Various United Kingdom Will-o'-the-Wisps

Various United Kingdom Will-o'-the-Wisps

Location: United Kingdom

The will-o'-the-wisp can be found in numerous folk tales around the United Kingdom, and is often a malicious character in the stories.

In Welsh folklore, it is said that the light is fairy fire held in the hand of a púca, or pwca, a small goblin like fairy that mischievously leads lone travellers off the beaten path at night.

As the traveller follows the púca through the marsh or bog, the fire is extinguished, leaving them lost.

The púca is said to be one of the Tylwyth Teg, or fairy family.

In Wales the light predicts a funeral that will take place soon in the locality. Wirt Sikes in his book, mentions the following Welsh tale about púca:

A peasant travelling home at dusk sees a bright light traveling along ahead of him. Looking closer, he sees that the light is a lantern held by a dusky little figure, which he follows for several miles. Afterwards he finds himself standing on the edge of a vast chasm with a roaring torrent of water rushing below him. At that precise moment the lantern carrier leaps across the gap, lifts the light high over its head, lets out a malicious laugh and blows out the light, leaving the poor peasant a long way from home, standing in pitch darkness at the edge of a precipice.

This is a fairly common cautionary tale concerning the phenomenon, the ignis fatuus was not always considered dangerous.

There are some tales told about the will-o'-the-wisp being guardians of treasure, much like the Irish leprechaun leading those brave enough to follow them to sure riches.

Other stories tell of travelers getting lost in the woodland and coming upon a will-o'-the-wisp, and depending on how they treated the will-o'-the-wisp, the spirit would either get them lost further in the woods or guide them out.

Also related, the Pixy Light from Devon and Cornwall is most often associated with the Pixie who often has pixie led travellers away from the safe and reliable route and into the bogs with glowing lights.

Like Poltergeist, they can generate uncanny sounds. They were less serious than their German Weiße Frauen kin, frequently blowing out candles on unsuspecting courting couples or producing obscene kissing sounds, which were always misinterpreted by parents.

Pixy Light was also associated with lambent light which the Old Norse might have seen guarding their tombs.

In Cornish folklore, Pixy Light also has associations with the Colt pixie. A colt pixie is a pixie that has taken the shape of a horse and enjoys playing tricks such as neighing at the other horses to lead them astray.

In Guernsey, the light is known as the faeu boulanger, rolling fire, and is believed to be a lost soul.

On being confronted with the spectre, tradition prescribes 2 remedies. The first is to turn one's cap or coat inside out. This has the effect of stopping the faeu boulanger in its tracks.

The other solution is to stick a knife into the ground, blade up. The faeu, in an attempt to kill itself, will attack the blade.

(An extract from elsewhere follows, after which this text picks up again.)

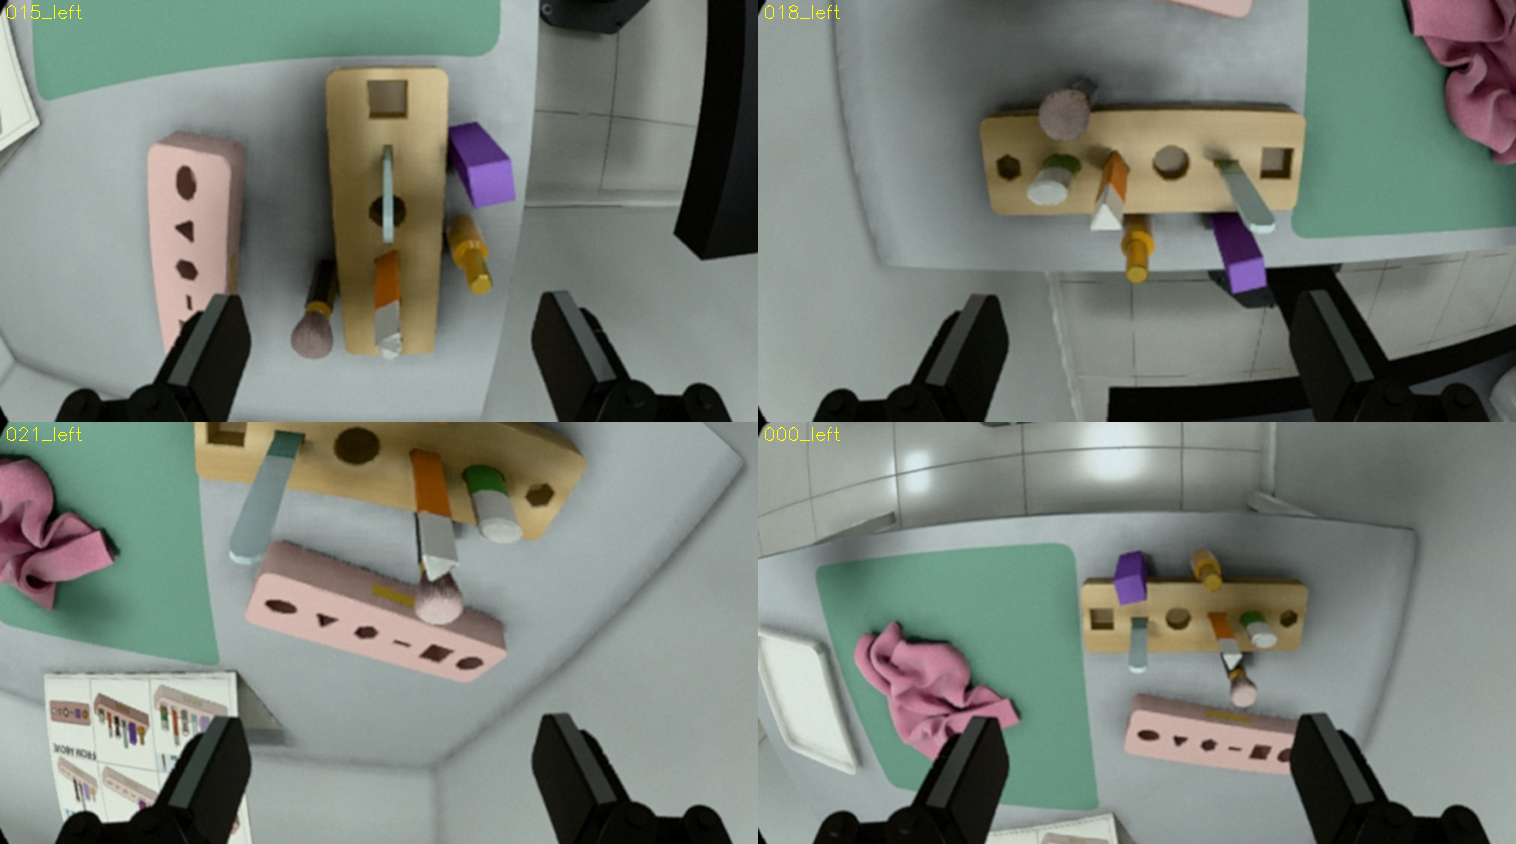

The will-o'-the-wisp was also known as the Spunkie in the Scottish Highlands where it would take the form of a linkboy, a boy who carried a flaming torch to light the way for pedestrians in exchange for a fee, or else simply a light that always seemed to recede, in order to lead unwary travelers to their doom.

The Spunkie has also been blamed for shipwrecks at night after being spotted on land and mistaken for a harbor light.

Other tales of Scottish folklore regard these mysterious lights as omens of death or the ghosts of once living human beings. They often appeared over lochs or on roads along which funeral processions were known to travel.

A strange light sometimes seen in the Hebrides is referred to as the teine sith, or fairy light, though there was no formal connection between it and the fairy race.